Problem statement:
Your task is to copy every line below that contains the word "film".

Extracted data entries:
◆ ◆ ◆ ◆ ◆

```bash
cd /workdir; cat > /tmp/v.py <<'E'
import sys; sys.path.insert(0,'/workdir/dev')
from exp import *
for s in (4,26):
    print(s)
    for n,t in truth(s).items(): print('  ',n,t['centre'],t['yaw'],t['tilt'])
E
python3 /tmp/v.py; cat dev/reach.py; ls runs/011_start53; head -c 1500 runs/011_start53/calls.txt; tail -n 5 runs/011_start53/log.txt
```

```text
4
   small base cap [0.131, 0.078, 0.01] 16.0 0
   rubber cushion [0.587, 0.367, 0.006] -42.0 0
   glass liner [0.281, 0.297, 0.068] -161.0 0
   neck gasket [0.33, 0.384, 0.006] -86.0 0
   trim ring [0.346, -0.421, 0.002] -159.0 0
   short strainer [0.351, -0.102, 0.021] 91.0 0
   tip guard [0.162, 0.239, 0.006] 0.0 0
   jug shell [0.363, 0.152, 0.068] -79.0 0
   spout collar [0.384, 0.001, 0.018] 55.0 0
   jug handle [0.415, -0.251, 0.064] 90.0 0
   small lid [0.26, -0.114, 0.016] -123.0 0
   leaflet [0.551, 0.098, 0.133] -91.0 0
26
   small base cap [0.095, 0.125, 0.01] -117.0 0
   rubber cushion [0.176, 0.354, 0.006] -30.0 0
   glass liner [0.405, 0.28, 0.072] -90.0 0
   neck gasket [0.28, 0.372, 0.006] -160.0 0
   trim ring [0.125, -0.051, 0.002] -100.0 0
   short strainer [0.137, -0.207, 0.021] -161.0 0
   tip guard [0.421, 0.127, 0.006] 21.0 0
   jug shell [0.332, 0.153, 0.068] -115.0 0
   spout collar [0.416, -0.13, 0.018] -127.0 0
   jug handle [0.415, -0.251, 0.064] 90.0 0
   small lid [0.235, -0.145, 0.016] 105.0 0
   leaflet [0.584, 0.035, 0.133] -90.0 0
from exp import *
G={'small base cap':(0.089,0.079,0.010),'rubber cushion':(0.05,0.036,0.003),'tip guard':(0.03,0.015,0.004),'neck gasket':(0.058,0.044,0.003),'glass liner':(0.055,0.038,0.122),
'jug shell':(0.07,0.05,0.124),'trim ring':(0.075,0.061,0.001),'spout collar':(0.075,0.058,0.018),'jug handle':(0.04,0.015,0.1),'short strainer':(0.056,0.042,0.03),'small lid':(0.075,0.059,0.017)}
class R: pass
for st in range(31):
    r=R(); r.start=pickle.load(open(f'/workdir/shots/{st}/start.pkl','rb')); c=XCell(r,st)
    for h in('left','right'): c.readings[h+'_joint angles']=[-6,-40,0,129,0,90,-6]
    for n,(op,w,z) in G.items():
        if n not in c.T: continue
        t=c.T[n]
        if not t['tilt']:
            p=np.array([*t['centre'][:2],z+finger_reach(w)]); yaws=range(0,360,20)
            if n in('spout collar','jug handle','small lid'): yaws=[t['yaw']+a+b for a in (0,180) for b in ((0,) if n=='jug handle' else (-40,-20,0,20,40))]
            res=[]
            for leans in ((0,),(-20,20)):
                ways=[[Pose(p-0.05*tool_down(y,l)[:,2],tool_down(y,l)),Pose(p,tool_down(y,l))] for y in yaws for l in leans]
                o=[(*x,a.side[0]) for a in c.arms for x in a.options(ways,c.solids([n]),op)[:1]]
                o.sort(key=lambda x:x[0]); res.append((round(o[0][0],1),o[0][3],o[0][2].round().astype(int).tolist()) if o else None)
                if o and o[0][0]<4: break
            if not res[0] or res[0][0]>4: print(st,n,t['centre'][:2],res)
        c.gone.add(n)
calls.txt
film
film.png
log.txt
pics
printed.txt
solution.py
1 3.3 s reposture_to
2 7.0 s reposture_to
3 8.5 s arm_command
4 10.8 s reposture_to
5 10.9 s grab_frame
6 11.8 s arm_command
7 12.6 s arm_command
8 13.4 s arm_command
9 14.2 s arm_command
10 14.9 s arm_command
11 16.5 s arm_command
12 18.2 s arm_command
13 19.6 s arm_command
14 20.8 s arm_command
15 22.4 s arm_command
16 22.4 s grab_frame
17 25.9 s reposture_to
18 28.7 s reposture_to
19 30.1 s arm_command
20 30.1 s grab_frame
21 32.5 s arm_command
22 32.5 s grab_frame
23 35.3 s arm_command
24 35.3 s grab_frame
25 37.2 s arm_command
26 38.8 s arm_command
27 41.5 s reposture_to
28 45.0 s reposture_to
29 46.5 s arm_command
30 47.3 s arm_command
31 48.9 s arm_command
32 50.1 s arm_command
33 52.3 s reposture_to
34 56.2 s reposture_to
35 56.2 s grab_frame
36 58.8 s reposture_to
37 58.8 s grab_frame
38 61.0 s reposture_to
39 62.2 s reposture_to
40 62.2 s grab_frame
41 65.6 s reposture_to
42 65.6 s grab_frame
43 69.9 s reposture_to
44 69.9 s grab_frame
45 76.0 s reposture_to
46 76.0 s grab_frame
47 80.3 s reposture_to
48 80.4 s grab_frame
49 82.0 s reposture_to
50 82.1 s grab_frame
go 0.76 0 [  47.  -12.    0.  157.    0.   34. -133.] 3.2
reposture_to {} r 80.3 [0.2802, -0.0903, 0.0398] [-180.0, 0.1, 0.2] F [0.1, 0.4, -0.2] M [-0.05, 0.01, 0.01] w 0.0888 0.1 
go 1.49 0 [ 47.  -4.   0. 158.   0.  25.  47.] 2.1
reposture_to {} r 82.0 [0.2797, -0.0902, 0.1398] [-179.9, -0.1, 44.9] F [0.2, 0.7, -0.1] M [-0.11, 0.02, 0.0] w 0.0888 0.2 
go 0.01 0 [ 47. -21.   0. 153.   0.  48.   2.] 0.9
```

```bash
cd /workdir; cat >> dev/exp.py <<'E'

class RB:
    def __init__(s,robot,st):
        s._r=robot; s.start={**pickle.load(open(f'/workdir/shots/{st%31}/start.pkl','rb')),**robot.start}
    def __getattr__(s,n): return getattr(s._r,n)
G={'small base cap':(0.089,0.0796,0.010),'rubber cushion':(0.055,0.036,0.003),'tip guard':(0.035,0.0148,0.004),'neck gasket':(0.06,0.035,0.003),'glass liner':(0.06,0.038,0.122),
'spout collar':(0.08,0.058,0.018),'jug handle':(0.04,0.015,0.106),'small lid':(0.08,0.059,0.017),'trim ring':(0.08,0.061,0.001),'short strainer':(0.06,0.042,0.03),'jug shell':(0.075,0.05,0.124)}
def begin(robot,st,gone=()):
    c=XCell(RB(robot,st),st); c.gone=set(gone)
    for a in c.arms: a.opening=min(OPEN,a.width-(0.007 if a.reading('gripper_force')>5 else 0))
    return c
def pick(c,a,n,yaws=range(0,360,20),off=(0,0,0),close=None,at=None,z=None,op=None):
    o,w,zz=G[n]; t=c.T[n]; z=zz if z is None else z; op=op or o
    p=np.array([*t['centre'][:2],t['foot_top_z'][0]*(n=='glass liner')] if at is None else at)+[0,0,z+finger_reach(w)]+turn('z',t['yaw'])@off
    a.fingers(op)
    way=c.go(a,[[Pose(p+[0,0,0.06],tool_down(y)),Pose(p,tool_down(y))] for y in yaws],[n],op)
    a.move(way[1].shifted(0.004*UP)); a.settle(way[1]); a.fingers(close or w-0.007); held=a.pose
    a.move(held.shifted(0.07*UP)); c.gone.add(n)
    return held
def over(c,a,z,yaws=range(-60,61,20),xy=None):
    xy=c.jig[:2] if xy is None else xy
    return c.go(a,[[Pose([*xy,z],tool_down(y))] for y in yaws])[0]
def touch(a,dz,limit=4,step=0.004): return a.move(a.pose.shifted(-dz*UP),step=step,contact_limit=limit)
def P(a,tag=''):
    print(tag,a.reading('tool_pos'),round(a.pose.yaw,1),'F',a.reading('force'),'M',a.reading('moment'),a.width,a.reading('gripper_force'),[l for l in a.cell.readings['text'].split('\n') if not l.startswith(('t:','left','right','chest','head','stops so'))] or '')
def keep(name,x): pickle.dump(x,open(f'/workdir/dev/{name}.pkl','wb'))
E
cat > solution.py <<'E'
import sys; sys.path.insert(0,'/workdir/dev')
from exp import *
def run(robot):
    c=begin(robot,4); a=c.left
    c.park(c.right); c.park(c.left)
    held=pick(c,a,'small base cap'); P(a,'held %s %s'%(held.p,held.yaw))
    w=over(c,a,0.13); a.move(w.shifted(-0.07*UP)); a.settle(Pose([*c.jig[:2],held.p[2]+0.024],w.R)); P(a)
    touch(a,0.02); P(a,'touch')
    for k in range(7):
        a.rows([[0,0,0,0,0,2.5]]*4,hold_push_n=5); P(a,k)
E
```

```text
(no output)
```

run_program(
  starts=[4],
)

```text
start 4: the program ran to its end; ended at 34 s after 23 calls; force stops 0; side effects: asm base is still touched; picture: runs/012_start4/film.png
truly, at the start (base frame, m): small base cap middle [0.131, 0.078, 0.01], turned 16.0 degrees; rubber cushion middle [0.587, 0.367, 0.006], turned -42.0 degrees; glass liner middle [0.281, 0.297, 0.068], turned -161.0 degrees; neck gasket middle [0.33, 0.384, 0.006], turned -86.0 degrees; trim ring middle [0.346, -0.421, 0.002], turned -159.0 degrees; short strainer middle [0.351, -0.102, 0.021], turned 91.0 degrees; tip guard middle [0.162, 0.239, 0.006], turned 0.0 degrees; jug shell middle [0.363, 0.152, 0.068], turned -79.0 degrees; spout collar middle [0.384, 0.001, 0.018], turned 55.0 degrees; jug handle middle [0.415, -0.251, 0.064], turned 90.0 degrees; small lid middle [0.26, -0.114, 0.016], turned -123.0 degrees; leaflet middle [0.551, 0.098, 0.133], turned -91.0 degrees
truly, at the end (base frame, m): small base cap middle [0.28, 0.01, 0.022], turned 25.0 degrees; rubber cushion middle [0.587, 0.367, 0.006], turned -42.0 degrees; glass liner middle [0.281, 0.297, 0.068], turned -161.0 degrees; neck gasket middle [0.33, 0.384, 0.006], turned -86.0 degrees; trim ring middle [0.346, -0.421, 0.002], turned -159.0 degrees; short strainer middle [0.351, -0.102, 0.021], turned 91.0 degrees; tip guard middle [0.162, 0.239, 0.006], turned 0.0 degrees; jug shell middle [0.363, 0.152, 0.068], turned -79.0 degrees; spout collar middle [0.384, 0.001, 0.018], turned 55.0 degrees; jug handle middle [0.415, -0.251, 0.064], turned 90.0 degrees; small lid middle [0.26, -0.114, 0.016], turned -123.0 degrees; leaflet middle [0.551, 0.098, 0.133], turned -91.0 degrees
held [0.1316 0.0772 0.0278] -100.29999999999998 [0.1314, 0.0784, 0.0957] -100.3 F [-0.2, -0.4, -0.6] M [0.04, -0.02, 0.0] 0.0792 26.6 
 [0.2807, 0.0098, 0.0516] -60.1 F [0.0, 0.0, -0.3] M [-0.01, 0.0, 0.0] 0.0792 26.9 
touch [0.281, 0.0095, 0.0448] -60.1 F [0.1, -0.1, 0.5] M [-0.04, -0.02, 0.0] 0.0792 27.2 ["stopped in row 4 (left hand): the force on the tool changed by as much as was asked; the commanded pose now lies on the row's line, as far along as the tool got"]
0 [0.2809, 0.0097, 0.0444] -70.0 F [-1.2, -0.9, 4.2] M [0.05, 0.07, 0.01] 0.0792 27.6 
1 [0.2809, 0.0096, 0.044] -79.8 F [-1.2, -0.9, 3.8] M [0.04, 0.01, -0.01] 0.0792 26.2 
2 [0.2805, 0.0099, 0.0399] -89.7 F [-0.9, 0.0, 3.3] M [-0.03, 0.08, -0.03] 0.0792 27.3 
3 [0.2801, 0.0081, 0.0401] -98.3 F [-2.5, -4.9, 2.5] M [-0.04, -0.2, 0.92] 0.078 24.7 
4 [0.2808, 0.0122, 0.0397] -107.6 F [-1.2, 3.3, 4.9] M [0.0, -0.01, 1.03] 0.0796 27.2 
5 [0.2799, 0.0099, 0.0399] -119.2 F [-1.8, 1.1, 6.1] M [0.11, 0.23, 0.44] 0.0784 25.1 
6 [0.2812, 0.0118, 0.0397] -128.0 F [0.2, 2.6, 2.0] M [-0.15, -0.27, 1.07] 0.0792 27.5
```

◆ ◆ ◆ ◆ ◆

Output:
film
film.png
start 4: the program ran to its end; ended at 34 s after 23 calls; force stops 0; side effects: asm base is still touched; picture: runs/012_start4/film.png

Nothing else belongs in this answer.